Four years later, Cooney abandoned the family business, sold all his possessions, and joined Irvine's new movement. From Ireland, he travelled to England, preaching in Hyde Park, London, and at the Keswick Conventions. As one of its most noteworthy speakers throughout the British Isles, some began calling the nameless sect "Cooneyism", a name by which it is still known in some quarters. This led some to mistakenly assume that Cooney had founded the Two by Two church. Cooney denied starting the movement and testified in court that William Irvine had the founding role.

Cooney's family connections were useful in obtaining venues in County Fermanagh. His younger brother Alfred was a solicitor and worked on various legal matters for members of the Two by Twos. As the movement's notoriety grew, so did Cooney's estrangement from his family. Alfred was found at their parent's home with his throat slit on 29 August 1909. In 1924, Edward's father died. He bequeathed a small annual income to Edward on condition that he give up preaching and return to the Church of Ireland. Cooney never took advantage of the offer.

When the schism between William Irvine and many in the group's leadership occurred, Mr. Cooney sided with the senior Head Workers. He did so because he thought Irvine was falling away from the movement's original ideals, and hoped that those would be restored. Despite this, and like many other senior Workers, he did not completely sever ties with Mr. Irvine. In the following years, Cooney continued as a true itinerant, and preached in countries around the globe as he felt led, with little regard to the spheres of influence being carved out by various Overseers.

==Excommunication==
But as time progressed, there was no return to what Cooney saw as the original simplicity within the movement, and he began publicly expressing himself with regards to what he saw as being unscriptural additions and growing organisation. These included the growing hierarchy entailing a division of territory between senior workers, finances, annual conventions, the so-called "Living Witness" doctrine, the taking of denominational names during the first World War, and other matters. That Edward Cooney was free to preach wherever he felt led, and did not believe that he had to submit his messages to be approved by the regional Overseers became a situation the latter would no longer tolerate after having attempted to persuade him to operate within their new framework.

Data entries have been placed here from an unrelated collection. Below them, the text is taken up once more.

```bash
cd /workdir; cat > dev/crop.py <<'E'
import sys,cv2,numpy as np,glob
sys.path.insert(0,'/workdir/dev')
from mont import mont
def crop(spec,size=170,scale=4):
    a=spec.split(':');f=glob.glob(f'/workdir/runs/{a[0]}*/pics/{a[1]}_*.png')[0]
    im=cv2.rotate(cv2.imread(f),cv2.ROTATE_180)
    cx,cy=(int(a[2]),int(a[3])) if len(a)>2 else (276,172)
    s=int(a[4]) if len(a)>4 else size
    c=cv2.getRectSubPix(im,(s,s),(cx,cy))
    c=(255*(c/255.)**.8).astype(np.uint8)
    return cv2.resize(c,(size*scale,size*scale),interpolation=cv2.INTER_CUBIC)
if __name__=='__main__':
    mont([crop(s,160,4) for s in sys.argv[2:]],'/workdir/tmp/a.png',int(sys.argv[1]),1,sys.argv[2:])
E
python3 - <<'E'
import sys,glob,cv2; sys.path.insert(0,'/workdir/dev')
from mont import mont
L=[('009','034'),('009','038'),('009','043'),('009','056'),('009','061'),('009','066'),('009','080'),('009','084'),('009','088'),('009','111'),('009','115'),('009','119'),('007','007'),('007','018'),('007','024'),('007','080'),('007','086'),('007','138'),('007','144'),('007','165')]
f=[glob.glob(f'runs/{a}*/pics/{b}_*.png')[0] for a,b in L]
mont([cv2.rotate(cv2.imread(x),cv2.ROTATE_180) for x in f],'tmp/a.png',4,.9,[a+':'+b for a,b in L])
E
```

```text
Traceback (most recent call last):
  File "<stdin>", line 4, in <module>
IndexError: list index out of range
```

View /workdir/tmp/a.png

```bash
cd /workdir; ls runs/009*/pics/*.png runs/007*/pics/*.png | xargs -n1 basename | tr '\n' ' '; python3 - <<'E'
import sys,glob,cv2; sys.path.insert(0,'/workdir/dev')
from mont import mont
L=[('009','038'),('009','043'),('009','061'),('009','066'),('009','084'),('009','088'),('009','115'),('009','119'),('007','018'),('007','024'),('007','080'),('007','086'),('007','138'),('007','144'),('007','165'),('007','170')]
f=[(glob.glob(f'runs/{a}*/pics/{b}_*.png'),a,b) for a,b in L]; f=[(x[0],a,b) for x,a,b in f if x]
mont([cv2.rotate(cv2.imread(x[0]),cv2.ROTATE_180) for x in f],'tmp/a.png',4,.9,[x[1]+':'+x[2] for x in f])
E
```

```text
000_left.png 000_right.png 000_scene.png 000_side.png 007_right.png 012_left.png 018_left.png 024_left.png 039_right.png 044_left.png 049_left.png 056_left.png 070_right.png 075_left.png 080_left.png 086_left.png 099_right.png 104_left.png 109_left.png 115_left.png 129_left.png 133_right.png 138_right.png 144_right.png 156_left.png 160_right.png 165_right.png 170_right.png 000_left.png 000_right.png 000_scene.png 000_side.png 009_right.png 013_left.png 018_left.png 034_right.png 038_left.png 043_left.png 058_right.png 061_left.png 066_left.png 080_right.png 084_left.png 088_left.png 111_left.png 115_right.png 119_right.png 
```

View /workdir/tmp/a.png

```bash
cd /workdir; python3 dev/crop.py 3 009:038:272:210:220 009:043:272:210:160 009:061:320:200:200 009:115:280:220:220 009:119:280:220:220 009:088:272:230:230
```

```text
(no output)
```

Edward Cooney's excommunication was finalised during an extraordinary meeting held on 12 October 1928 at the home of Andrew Knox in Lurgan, Northern Ireland. During this meeting, rules were promulgated for the relationship between Overseers and the conduct of workers who preached within their respective territories. Cooney refused to submit and was summarily expelled. Letters were circulated warning that Cooney had been disfellowshipped, and those who continued contact with him were expelled. Cooney became a non-person within the Two by Twos, his name was omitted as author of hymns that he had written for their hymnal (Hymns Old and New), and they denied that he had any connection with their movement.

==Continued evangelism==
A group of people who agreed with his position followed him out (or were expelled for keeping contact with him), and eventually formed their own independent fellowship.

During the next three decades, Cooney and others in fellowship with him continued to preach worldwide. Cooney was instrumental during the late 1930s in setting up a treatment program for alcoholic indigents in Birmingham, Alabama. Unlike his earlier fiery denunciation of clerics and denominations, he now was able to work alongside them, although he still did not accept them as fellow-believers in the "Jesus Way". Cooney had circumnavigated the globe 3 times in his missions by the early 1950s.

Those who adhered to Mr. Cooney's views today form an independent group, having dispensed with the office of "Worker" and other vestiges of clericalism which they saw as having crept in over the years. Edward Cooney died in 1960 and is buried in Mildura, Victoria, Australia.